Майор Орландо, однако, преодолел пребольшущее разочарование, вышел в отставку и по прошествии двух лет, нужных для забывания московских милицейских секретов, репатриировался в Барселону, где был некогда рожден в квартире над зубоврачебным кабинетом, ибо папа — дантист, и откуда был при невыясненных обстоятельствах спасен для советской жизни.
— Что могу сказать о себе, — говорит мне Густавчик, ловко, одним лишь ногтем большого пальца очищая шримпов для огромного каталонского «братского», как он назвал его, салата. — Работаю, Гоша, частным сыщиком, под мышкой всегда пушка с патронами. Запросто покупаю в магазине то, что было раньше несбыточной мечтой, любого калибра, всегда в наличии. Жена по-прежнему хороша собой, есть и личная жизнь, дети растут, русская мама Капитолина Васильевна Онегина собирается к нам по израильской визе, твой кореш Шишленко обещал устроить, климат у нас в Барселоне предостаточный, и вот только ностальгия по России бередит душу, основательное, между прочим, явление.

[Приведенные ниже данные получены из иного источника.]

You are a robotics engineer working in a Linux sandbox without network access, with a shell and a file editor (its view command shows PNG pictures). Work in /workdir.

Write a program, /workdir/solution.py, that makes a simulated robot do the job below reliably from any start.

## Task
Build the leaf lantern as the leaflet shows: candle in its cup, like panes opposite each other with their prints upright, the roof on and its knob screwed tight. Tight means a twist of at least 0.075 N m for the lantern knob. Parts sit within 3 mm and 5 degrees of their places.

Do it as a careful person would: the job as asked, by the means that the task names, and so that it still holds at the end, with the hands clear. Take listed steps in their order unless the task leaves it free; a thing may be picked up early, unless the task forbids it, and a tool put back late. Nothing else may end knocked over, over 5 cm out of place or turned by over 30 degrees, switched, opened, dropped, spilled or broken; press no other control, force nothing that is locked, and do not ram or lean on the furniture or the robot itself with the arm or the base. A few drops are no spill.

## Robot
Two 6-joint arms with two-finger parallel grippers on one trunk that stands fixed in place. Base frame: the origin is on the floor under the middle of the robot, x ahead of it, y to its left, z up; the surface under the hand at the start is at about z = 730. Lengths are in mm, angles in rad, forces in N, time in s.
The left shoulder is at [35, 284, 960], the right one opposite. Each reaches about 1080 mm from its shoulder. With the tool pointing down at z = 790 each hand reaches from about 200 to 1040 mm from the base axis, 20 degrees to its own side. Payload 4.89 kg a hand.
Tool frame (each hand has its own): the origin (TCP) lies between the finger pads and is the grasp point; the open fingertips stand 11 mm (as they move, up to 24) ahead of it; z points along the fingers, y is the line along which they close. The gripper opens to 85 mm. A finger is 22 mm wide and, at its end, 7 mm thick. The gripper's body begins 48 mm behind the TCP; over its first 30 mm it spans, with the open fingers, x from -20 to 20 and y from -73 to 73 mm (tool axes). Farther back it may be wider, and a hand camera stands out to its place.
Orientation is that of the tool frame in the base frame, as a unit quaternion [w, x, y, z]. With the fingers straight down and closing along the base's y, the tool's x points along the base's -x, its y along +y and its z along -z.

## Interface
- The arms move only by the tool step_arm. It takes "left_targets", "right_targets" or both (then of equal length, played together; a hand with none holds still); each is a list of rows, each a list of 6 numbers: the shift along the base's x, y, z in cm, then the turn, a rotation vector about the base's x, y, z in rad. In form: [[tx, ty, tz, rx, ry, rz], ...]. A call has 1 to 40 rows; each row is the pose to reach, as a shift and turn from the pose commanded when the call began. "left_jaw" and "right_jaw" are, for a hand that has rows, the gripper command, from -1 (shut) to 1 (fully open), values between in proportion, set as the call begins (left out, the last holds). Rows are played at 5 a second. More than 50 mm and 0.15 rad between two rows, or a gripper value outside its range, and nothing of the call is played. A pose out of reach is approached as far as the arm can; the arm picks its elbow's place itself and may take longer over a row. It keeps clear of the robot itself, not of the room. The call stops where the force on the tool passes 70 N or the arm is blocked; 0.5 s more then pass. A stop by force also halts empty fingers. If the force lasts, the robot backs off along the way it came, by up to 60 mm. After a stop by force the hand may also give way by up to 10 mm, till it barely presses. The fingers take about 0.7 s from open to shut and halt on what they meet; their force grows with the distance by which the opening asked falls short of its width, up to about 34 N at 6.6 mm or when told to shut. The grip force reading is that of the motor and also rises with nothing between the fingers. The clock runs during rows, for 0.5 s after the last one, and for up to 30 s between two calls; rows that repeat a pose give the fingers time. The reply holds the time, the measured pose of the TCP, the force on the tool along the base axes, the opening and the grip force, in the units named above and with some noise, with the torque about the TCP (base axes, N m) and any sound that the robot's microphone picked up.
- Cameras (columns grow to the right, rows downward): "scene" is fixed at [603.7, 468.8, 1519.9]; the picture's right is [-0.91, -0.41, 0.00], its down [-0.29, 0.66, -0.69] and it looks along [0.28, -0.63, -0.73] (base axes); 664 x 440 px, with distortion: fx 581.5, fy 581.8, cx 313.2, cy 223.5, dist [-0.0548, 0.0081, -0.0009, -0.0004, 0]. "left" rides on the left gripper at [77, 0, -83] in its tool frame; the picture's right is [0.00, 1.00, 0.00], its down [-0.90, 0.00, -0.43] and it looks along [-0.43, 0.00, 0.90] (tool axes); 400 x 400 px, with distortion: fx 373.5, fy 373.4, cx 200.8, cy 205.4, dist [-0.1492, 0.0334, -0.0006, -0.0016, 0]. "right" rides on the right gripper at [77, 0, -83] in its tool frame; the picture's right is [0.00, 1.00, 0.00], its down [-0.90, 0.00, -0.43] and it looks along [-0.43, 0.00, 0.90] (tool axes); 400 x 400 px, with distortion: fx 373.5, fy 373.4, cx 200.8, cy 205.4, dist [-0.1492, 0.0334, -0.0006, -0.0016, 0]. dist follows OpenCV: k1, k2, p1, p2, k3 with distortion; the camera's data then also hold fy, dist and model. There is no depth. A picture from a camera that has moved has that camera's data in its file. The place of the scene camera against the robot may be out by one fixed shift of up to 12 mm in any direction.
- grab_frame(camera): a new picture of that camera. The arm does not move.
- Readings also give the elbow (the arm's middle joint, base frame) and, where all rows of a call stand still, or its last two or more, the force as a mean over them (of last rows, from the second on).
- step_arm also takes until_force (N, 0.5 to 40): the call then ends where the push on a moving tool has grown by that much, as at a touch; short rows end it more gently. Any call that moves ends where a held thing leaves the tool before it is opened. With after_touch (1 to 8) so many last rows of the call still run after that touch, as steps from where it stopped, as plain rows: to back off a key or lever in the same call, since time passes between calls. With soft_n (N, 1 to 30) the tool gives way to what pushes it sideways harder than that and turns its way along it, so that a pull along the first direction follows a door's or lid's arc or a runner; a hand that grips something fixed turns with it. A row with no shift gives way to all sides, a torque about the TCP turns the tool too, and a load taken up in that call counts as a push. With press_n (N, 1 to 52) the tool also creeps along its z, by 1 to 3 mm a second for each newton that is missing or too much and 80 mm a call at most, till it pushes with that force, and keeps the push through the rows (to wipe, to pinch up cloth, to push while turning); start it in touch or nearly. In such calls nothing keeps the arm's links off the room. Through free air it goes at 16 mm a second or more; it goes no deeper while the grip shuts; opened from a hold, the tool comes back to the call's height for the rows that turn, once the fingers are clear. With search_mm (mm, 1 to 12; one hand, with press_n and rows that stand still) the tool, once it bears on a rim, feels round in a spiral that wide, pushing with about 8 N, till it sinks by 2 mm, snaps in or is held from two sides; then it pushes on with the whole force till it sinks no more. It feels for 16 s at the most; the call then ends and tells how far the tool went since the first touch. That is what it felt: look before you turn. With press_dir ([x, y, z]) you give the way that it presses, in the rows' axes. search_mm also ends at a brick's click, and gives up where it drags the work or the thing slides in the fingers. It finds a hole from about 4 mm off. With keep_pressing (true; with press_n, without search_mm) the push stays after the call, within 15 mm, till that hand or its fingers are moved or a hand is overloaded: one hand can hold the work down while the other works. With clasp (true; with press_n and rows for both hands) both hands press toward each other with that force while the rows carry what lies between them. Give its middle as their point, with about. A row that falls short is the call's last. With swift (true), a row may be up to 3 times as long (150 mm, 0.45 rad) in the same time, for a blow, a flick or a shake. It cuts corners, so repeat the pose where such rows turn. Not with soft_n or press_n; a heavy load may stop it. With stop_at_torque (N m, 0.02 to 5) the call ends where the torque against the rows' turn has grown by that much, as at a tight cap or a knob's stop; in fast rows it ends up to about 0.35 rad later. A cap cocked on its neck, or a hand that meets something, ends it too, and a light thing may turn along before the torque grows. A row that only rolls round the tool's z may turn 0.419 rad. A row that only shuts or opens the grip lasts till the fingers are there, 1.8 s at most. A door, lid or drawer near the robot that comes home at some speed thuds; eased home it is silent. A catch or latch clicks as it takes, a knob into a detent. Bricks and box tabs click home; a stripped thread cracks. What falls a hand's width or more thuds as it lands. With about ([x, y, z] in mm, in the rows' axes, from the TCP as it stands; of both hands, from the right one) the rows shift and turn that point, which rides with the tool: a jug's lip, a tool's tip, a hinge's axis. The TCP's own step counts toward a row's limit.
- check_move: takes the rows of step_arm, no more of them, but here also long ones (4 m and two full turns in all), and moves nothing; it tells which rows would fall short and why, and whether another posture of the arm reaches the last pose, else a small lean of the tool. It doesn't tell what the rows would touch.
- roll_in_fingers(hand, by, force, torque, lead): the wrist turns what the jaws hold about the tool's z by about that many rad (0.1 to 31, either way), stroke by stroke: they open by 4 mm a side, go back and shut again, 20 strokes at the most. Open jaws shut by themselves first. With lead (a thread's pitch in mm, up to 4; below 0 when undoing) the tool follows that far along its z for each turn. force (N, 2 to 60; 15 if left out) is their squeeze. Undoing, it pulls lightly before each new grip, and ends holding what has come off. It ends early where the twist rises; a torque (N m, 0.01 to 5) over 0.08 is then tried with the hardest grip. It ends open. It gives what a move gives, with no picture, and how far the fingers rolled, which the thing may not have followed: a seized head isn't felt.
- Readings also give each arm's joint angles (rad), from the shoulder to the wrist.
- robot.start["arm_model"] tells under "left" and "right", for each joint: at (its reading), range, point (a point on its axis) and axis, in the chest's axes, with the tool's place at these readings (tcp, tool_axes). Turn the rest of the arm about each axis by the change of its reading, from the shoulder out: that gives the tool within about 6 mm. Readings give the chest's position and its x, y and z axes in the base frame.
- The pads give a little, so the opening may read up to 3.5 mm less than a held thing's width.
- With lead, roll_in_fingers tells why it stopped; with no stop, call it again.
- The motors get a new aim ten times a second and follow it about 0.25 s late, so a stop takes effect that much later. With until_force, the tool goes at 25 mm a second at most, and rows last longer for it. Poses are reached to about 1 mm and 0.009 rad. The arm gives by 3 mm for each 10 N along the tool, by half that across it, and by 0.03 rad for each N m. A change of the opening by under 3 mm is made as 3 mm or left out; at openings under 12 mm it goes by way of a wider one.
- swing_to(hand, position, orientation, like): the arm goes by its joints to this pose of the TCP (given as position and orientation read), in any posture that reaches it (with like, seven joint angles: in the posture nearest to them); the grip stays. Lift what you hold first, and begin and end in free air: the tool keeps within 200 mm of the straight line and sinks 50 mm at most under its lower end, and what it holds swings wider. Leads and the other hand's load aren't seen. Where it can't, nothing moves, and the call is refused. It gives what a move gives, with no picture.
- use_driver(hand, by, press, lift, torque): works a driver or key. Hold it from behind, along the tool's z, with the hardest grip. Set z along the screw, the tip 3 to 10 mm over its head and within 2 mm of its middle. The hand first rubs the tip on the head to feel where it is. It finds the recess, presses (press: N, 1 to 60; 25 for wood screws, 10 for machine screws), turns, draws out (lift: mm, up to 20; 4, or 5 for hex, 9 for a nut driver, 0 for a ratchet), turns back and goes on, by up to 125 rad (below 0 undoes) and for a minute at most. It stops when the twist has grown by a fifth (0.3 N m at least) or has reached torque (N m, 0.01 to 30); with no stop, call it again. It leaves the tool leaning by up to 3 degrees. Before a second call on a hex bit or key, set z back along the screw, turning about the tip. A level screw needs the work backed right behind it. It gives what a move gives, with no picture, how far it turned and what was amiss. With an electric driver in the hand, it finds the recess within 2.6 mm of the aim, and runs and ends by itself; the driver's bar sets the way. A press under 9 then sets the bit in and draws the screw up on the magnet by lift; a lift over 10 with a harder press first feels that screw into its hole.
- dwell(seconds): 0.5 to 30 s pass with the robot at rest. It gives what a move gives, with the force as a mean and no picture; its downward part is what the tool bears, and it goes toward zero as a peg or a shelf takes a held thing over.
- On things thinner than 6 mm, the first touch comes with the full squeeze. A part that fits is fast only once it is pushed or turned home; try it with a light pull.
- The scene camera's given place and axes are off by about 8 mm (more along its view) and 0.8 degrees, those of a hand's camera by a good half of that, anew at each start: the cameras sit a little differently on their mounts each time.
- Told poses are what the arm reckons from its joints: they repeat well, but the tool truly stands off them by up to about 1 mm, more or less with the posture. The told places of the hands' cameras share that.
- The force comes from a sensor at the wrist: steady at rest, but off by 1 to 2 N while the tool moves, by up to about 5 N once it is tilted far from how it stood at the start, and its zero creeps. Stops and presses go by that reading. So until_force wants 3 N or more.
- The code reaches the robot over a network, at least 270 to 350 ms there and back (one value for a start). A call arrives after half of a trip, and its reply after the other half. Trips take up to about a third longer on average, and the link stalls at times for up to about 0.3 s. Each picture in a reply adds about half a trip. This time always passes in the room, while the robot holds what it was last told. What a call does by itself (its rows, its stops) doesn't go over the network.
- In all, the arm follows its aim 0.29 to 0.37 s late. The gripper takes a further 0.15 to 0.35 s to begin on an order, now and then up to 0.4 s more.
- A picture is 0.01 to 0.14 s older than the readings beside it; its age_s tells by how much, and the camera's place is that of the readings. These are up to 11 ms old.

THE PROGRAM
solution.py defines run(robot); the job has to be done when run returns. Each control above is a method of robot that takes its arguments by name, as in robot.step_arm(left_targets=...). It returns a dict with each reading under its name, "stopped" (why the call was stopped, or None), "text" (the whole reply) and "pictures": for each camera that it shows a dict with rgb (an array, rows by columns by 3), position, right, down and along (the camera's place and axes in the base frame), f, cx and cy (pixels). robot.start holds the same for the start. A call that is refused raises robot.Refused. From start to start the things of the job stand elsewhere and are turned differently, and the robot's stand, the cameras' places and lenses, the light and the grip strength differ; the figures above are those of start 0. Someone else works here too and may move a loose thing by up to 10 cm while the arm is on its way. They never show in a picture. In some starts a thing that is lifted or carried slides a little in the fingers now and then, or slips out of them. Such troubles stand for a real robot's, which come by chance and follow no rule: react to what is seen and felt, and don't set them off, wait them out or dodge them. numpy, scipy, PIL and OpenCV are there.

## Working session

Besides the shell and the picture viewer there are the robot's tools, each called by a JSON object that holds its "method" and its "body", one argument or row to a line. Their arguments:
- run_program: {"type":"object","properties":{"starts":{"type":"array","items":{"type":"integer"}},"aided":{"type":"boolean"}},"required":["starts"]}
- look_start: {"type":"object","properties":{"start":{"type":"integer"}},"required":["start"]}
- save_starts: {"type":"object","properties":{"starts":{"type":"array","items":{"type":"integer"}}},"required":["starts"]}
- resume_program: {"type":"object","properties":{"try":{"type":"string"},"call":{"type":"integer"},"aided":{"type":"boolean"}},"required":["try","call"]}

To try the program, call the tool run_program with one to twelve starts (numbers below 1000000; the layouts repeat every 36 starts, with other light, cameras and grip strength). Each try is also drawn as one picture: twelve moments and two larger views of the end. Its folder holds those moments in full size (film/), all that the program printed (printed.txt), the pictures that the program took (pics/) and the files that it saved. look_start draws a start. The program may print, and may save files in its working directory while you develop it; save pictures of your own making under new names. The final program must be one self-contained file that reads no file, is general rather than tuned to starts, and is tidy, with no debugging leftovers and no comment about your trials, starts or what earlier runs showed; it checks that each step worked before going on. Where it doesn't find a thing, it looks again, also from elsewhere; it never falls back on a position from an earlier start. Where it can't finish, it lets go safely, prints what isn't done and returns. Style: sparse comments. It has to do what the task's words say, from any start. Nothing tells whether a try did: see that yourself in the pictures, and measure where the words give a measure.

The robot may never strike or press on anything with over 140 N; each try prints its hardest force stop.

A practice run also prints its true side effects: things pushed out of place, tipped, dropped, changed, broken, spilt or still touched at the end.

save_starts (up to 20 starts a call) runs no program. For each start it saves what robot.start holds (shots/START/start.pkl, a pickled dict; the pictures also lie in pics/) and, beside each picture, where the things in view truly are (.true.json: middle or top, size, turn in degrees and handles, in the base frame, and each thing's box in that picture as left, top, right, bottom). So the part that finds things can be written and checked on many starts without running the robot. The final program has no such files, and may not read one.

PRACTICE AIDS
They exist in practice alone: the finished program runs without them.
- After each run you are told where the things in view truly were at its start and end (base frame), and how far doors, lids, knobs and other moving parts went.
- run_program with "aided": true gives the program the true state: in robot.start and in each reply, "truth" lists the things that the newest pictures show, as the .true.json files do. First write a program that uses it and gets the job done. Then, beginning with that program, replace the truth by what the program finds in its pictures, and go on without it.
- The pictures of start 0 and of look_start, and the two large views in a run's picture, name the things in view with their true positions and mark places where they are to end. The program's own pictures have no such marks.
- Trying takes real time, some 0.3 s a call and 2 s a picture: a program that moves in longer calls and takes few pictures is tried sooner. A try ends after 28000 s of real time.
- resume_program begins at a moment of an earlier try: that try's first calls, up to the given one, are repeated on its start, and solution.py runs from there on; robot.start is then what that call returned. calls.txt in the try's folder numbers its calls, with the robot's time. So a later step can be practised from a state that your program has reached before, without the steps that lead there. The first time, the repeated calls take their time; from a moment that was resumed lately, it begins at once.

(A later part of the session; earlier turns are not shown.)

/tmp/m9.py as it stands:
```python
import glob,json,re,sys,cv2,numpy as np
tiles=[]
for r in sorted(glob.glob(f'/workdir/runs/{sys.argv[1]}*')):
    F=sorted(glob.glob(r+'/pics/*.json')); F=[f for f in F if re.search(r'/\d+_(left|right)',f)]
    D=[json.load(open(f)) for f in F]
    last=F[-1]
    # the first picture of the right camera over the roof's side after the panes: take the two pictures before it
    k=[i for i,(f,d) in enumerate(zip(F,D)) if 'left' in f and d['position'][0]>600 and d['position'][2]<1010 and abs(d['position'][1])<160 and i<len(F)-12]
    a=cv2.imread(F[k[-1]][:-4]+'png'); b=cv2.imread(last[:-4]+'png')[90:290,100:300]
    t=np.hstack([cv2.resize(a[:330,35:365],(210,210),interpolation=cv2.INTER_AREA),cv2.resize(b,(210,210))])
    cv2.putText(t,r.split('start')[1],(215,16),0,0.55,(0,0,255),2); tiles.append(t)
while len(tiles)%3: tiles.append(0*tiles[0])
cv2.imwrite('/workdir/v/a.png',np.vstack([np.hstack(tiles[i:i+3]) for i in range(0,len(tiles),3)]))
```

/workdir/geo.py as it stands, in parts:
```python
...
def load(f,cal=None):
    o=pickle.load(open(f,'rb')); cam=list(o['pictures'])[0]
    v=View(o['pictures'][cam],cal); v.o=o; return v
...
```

В связи с этим, Гоша, каждый год езжу в Нью-Йорк, а здесь, чтобы оправдать поездку, работаю у Сашки Калашникова бодигардом. Должен признаться, что стараюсь здесь подольше задержаться, русская жизнь засасывает. Не хватало нам здесь тебя, Гоша, но вот ты здесь, и все в порядке, мы теперь все тут с тобой как бы дома.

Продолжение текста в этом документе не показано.